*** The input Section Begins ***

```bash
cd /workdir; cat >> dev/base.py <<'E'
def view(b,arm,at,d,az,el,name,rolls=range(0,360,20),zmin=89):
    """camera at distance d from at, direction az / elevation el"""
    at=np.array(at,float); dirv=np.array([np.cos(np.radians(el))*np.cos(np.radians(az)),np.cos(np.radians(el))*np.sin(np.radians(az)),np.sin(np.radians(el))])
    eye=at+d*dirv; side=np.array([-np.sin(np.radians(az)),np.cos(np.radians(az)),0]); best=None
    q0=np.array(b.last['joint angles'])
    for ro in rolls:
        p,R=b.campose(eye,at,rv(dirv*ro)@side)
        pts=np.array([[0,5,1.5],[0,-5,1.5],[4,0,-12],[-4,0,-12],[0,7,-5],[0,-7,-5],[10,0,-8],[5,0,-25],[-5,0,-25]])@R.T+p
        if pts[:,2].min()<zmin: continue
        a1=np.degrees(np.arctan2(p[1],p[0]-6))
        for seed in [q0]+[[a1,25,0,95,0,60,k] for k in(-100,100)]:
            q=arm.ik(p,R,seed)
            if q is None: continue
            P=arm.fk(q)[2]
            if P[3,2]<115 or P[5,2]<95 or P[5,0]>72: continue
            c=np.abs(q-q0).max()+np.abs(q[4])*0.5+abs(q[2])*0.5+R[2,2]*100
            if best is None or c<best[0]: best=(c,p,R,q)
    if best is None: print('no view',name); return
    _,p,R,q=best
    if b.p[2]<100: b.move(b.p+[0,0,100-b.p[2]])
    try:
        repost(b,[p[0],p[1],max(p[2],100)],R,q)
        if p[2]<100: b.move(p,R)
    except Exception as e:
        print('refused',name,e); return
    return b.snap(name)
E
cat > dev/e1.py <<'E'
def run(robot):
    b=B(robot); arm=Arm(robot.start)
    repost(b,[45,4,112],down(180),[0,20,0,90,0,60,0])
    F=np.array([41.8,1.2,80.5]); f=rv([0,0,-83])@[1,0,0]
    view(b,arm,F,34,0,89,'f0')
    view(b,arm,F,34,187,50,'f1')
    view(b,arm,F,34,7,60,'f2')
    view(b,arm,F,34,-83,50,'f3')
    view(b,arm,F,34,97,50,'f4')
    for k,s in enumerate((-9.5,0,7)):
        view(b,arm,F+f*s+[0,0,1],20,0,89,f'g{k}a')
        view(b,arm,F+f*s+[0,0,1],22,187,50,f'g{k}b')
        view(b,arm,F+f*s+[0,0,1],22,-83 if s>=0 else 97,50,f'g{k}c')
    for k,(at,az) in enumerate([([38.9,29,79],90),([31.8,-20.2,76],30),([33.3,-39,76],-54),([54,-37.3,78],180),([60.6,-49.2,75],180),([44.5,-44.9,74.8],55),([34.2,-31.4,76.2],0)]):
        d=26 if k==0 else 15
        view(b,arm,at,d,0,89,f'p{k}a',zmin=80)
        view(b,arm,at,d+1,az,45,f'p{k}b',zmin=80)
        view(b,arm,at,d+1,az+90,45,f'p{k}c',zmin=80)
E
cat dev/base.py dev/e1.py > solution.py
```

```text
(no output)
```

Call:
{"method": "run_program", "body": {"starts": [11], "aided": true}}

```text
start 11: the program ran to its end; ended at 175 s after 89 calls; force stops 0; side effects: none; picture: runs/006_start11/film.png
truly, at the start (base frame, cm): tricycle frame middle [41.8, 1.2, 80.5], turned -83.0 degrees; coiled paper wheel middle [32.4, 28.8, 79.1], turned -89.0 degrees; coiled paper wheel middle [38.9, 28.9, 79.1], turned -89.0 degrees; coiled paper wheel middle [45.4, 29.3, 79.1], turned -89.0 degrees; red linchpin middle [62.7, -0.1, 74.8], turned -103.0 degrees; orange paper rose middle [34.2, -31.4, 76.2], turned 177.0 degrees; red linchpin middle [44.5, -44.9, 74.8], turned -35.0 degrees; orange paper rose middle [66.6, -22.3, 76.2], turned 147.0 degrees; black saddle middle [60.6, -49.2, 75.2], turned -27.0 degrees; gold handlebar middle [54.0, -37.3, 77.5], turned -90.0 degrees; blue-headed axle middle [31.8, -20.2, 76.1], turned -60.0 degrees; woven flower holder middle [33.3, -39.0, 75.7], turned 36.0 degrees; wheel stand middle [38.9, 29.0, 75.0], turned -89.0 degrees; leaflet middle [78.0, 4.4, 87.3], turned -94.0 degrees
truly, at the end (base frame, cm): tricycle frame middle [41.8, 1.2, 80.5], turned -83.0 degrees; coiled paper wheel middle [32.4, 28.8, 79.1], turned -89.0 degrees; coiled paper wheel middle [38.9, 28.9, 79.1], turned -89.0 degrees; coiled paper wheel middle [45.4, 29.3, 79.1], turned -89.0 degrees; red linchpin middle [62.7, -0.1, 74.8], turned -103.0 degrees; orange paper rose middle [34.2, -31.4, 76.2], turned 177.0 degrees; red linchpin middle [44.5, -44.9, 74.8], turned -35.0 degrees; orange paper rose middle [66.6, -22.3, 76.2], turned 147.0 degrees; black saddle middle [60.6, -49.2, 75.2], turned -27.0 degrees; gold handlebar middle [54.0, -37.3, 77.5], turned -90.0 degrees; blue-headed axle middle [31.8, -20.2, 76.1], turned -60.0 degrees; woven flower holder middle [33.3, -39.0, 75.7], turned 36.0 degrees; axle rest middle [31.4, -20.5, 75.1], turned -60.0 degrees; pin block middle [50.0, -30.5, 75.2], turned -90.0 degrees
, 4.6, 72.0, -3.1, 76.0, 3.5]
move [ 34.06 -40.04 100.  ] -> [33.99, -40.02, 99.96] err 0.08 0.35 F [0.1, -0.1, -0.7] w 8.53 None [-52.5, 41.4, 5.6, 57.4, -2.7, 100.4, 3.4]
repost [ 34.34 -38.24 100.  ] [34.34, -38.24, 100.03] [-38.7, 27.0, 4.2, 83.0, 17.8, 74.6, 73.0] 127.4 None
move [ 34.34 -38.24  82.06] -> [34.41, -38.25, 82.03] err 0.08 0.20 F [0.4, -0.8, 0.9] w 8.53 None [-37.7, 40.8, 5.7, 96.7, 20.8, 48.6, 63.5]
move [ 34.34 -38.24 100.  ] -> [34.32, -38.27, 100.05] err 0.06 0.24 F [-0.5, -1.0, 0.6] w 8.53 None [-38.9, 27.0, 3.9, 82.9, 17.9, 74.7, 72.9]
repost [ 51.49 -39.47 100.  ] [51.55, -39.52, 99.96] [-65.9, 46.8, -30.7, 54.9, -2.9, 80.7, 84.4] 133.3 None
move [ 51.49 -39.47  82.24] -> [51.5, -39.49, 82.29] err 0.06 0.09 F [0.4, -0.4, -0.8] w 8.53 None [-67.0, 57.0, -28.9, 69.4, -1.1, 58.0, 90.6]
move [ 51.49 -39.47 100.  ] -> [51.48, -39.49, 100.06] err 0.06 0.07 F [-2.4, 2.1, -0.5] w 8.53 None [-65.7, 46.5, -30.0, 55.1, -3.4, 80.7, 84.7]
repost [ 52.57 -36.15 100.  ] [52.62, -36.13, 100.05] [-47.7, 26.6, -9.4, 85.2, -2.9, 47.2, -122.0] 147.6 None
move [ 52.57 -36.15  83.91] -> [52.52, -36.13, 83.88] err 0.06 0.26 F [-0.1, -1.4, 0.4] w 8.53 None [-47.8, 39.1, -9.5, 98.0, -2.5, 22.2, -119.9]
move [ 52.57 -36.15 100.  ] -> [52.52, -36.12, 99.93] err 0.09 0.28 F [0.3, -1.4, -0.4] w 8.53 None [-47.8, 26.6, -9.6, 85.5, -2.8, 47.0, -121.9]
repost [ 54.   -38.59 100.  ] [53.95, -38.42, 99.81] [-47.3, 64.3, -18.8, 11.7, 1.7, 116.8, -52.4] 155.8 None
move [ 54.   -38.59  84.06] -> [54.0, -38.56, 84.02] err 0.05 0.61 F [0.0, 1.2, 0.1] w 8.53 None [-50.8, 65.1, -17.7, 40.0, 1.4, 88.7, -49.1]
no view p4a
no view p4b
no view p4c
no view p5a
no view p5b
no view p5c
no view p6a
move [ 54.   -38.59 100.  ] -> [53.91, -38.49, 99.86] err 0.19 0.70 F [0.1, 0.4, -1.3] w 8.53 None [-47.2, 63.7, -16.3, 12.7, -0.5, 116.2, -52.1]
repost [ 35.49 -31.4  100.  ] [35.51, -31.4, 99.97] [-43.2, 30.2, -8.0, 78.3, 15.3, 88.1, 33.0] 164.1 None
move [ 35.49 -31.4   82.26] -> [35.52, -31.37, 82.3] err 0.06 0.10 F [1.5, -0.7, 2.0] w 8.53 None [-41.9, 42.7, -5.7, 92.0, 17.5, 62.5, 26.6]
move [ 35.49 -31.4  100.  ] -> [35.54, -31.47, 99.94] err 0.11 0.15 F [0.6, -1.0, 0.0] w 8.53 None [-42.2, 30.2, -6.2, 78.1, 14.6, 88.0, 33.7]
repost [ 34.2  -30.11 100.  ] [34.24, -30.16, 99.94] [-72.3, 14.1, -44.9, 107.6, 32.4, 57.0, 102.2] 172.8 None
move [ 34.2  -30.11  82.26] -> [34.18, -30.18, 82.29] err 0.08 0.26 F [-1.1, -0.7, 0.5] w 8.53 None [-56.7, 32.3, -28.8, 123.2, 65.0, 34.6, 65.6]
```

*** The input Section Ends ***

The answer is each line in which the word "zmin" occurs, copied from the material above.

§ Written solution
def view(b,arm,at,d,az,el,name,rolls=range(0,360,20),zmin=89):
        if pts[:,2].min()<zmin: continue
        view(b,arm,at,d,0,89,f'p{k}a',zmin=80)
        view(b,arm,at,d+1,az,45,f'p{k}b',zmin=80)
        view(b,arm,at,d+1,az+90,45,f'p{k}c',zmin=80)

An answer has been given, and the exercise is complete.